The Brief
Sufeng Yang came to the U.S. as a young child and now has a family has been detained by ICE.
The wife of Yang and mother of four young children went with her husband to his immigration check-in, never expecting she wouldn’t see him again.
State Representative Mai Xiong says she is working to free these refugees, whose detention hits very close to home.
DETROIT (FOX 2) - Sufeng Yang came to the U.S. as a young child with his mother after the Vietnam War. Yet Yang, a father, provider, and caregiver for his daughter's 82-year-old grandmother, is now in ICE detention, about to be deported to Laos.
Local perspective
In July, Yang and more than a dozen others in the Metro Detroit Hmong and Laotian communities received letters for what they thought was a routine immigration check-in on July 30th. It wasn’t.
"Without him, she won’t be able to get by—her life will be at risk, her home will be at risk," said daughter Anissa Lee through tears.
The wife of Yang and mother of four young children went with her husband to his immigration check-in, never expecting she wouldn’t see him again.
"Within minutes, his name was called—he walked through the door to the back area and never returned," said State Representative Mai Xiong.
What they're saying
Xiong is working to free these refugees, whose detention hits very close to home.
"I’m a surviving Hmong refugee and the only Hmong American elected in the state of Michigan," said Xiong. "These individuals came here lawfully—as refugees—just like me."
She says the detainees were taken to Texas and now Louisiana, where they are sleeping on concrete floors, and there isn’t enough food.
"This past week has been a nightmare," she said. "These family members are desperate—we don’t have a lot of time."

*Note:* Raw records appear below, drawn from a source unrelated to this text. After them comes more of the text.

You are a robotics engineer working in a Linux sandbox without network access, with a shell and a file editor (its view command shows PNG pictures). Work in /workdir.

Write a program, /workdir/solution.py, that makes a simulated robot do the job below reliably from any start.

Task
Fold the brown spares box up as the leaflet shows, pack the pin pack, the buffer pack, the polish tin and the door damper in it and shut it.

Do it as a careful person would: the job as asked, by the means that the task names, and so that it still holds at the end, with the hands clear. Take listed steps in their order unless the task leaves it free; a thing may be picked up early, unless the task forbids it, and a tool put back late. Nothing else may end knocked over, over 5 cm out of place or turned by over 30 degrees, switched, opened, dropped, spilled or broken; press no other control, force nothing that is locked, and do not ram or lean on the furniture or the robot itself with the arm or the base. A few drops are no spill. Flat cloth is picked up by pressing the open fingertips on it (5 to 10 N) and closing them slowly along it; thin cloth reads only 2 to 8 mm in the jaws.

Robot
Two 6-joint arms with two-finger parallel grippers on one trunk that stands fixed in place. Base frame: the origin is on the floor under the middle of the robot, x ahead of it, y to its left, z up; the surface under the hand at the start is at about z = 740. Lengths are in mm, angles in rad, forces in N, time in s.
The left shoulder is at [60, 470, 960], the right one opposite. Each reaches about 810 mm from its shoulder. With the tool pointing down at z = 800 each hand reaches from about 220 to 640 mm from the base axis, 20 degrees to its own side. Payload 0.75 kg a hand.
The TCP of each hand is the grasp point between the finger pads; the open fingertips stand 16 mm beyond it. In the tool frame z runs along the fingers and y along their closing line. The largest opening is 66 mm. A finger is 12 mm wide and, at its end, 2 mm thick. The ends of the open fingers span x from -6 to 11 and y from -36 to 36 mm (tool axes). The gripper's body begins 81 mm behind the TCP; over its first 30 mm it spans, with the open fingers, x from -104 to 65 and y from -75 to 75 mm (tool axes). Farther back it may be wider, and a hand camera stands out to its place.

Meanwhile, a coalition of state lawmakers, immigration attorneys, and advocates is working to secure their release, but those detained already had final deportation orders—some from decades ago that are only now being acted upon.
The other side
ICE told FOX 2:
"A known gang member who obstructed a murder investigation, multiple child sex abusers, drug traffickers, and other Laotian nationals with criminal histories were arrested by ICE Detroit on July 30. All had been ordered removed by an immigration judge, some as early as 2001. ICE was recently able to obtain travel documents from the government of Laos to ensure their lawful removal to their home country."